Triangle geometry is a fundamental aspect of mathematics that deals with the properties and relations of triangles, which are three-sided polygons. In this specific case, we are looking at a right triangle with vertices at

• (0,0), the origin
• (a,0), on the x-axis
• (0,b), on the y-axis

Each vertex is a point where two sides of the triangle meet. The triangle has a right angle at (0,0), making this geometry a classic example of a right-angled triangle.
One important aspect to consider in triangle geometry is the concept of median lines. A median of a triangle is a line segment joining a vertex to the midpoint of the opposite side. In this right triangle, the centroid or center of mass will lie along the median line, which connects (a,0) and (0,b) with the midpoint of the hypotenuse. Understanding these properties helps us to deduce the line along which the centroid must lie.

Finding a triangle's center of mass involves using the centroid formula. The centroid is considered the triangle's balance point, where the triangle could be perfectly balanced on a pinpoint. The formula for finding the centroid

• \( \overline{x} = \frac{x_1 + x_2 + x_3}{3} \)
• \( \overline{y} = \frac{y_1 + y_2 + y_3}{3} \)

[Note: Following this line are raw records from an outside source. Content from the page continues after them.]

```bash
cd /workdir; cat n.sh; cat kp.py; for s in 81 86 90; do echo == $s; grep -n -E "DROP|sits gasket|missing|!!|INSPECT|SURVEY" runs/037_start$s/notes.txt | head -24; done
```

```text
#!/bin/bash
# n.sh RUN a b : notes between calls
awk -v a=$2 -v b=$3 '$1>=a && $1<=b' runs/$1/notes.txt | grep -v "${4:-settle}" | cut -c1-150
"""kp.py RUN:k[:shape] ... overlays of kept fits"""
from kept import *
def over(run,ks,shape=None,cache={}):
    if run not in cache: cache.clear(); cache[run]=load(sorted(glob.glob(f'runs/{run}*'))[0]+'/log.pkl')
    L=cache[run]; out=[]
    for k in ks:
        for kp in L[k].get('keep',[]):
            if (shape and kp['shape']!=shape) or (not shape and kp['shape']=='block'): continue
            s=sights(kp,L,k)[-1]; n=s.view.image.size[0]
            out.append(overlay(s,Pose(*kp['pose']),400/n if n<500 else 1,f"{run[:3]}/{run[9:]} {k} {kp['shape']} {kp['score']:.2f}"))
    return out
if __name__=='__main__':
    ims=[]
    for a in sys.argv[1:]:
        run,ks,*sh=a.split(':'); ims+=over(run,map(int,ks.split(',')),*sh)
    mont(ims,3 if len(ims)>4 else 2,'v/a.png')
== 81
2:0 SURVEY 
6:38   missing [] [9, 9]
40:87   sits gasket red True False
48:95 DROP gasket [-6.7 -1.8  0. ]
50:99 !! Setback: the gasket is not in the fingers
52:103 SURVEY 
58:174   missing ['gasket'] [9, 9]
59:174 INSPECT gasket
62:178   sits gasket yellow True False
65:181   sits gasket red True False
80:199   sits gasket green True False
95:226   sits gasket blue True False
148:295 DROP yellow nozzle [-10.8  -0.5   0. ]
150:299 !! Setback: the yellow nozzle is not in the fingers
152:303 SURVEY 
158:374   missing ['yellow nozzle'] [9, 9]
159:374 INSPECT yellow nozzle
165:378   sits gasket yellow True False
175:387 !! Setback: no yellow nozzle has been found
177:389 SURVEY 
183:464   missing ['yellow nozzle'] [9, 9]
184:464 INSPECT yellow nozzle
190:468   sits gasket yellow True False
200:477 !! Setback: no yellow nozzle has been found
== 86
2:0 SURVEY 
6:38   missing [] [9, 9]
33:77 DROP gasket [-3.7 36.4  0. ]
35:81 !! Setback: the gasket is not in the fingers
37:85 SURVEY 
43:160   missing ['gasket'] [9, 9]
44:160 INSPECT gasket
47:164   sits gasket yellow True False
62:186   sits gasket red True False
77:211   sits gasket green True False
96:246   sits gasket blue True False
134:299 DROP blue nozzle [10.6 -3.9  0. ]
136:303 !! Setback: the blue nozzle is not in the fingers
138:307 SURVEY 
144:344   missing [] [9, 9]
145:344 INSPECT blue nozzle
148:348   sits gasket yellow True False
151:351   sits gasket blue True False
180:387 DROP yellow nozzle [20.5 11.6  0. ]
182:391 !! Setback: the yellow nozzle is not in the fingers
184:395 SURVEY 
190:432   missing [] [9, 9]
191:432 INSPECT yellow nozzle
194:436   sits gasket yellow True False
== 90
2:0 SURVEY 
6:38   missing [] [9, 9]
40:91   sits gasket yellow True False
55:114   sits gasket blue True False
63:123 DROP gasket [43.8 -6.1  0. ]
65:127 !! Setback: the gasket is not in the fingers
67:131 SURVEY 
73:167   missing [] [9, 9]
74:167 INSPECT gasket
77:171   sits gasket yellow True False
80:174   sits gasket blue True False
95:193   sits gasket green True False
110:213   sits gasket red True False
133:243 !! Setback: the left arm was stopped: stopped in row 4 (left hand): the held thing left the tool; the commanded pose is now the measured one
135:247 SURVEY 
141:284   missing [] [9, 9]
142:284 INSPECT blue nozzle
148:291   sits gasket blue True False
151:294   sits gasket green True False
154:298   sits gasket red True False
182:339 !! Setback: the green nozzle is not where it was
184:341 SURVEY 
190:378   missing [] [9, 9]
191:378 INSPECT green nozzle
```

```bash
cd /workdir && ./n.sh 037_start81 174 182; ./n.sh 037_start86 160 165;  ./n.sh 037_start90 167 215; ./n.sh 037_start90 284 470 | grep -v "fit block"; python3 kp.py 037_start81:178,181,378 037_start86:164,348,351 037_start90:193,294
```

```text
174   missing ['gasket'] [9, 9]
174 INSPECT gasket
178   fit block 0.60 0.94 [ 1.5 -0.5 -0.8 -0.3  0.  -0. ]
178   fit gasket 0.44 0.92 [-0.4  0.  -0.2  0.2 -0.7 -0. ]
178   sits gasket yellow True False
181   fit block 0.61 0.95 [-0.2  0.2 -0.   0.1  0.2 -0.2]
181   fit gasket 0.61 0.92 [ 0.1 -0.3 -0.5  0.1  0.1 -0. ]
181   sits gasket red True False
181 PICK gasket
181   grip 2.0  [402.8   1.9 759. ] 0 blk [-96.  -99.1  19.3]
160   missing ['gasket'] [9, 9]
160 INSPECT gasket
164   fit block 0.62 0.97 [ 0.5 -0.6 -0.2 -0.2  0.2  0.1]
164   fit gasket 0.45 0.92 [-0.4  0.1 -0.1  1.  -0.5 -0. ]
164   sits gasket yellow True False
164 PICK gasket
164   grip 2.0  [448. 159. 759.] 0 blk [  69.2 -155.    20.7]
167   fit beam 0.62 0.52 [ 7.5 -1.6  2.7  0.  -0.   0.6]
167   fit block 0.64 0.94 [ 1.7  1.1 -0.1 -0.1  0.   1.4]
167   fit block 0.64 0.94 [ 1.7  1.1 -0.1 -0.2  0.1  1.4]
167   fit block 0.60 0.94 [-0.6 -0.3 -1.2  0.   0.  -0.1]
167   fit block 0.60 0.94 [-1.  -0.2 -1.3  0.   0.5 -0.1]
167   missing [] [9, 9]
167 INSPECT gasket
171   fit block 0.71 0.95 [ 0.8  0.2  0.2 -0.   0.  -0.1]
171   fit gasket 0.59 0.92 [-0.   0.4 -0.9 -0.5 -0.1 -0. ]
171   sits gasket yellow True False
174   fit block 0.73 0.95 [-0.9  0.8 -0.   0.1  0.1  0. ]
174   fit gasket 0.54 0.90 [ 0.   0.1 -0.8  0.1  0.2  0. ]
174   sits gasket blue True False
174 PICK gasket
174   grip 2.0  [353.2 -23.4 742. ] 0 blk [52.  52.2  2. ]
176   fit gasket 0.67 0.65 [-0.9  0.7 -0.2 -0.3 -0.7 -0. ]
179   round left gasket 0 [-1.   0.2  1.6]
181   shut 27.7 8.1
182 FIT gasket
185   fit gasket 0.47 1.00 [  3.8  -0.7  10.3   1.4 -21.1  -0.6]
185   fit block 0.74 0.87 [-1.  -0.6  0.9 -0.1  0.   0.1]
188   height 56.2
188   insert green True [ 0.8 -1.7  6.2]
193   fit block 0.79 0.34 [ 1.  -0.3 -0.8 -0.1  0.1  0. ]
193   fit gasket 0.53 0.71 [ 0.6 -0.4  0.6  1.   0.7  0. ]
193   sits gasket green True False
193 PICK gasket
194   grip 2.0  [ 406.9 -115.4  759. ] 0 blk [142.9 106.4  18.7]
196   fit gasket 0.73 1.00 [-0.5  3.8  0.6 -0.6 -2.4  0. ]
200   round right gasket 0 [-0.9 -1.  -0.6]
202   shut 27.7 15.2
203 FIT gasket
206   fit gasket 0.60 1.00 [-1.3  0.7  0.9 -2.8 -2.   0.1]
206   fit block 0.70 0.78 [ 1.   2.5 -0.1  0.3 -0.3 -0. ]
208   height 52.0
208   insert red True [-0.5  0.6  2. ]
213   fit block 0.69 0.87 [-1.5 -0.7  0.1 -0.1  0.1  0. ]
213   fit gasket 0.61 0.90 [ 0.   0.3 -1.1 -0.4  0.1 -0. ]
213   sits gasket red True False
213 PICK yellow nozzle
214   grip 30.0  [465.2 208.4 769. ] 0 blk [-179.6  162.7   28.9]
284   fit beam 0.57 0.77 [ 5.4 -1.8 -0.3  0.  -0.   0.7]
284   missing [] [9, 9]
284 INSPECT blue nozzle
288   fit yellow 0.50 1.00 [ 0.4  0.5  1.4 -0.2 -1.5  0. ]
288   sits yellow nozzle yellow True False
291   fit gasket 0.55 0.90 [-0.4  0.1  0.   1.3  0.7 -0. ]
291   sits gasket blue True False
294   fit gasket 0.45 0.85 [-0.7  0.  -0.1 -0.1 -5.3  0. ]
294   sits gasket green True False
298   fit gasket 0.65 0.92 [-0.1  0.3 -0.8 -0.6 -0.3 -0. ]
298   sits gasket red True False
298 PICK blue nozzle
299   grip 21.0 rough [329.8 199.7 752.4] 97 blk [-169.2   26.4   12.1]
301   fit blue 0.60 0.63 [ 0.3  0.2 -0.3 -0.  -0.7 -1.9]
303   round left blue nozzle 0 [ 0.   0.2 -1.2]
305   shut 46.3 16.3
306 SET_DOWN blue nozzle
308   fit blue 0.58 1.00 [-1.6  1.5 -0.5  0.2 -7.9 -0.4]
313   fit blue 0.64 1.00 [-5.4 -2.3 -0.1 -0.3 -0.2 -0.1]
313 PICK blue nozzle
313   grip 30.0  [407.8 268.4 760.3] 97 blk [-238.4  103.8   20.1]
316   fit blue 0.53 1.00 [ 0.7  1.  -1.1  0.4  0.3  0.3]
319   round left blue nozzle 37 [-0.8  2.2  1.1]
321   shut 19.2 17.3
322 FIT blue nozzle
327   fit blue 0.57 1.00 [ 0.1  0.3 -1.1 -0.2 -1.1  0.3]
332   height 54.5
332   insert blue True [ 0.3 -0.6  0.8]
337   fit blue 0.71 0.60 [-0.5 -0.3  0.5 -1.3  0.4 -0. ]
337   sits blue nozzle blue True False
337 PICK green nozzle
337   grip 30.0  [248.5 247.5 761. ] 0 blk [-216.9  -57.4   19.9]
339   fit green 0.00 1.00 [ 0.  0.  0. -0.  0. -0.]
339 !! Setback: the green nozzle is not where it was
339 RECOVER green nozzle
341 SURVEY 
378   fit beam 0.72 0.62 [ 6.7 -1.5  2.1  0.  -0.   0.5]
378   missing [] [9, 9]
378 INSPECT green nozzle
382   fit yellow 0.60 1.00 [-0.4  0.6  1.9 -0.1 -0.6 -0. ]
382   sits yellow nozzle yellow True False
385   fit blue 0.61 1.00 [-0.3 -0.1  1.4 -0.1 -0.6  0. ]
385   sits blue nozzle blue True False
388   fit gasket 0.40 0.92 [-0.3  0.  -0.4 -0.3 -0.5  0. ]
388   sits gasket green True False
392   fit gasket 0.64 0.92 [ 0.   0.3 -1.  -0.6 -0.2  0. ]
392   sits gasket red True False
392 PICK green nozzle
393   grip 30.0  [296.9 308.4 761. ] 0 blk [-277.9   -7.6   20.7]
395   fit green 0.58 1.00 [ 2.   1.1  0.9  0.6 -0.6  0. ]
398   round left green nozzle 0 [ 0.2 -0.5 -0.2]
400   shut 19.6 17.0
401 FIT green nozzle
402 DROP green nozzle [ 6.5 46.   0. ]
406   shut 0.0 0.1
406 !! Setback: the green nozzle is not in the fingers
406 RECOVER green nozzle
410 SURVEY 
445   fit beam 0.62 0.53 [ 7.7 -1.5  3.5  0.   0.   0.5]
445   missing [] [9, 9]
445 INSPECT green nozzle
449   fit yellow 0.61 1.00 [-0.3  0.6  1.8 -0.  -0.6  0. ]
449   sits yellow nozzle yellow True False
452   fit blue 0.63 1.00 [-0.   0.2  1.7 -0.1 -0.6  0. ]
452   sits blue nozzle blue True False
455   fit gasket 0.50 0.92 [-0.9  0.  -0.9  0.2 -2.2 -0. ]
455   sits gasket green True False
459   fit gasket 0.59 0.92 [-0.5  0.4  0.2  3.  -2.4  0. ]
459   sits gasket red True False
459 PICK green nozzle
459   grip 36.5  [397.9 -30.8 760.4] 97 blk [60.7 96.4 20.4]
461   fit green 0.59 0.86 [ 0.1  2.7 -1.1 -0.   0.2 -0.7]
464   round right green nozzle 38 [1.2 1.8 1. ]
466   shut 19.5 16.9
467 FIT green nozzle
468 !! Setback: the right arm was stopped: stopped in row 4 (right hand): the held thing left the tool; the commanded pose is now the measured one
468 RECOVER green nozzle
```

demonstrates the average of the vertices' x and y coordinates. This formula gives a very simple way to compute the coordinates of the centroid as long as the vertices' coordinates are known.
When we plug in the vertices

• (0,0),
• (a,0),
• (0,b)

we get the calculated centroid coordinates as \( \left( \frac{a}{3}, \frac{b}{3} \right) \). Applying this formula shows the immense value of a standardized approach in geometric problems involving triangles.

Symmetry plays a crucial role in geometry and can help in easily locating important points such as centroids. A shape is said to be symmetric when one half is a mirror image of the other. With respect to the given triangle

• (0,0),
• (a,0),
• (0,b)

there is inherent symmetry in the arrangement of the triangle's sides, particularly considering it is a right triangle.
The centroid of a triangle with uniform density, like this one, is found on what can be imagined as the 'balance line', derived from the symmetry. In this problem, the centroid lies on the line with symmetry through the median. This simplifies the process of determining the center of mass greatly, as these symmetrical properties allow certain predictable geometric calculations, aiding in reducing complexity to mere arithmetic. By understanding symmetry, one can also predict behavior and solve for other geometric properties in more complex polygons or three-dimensional shapes.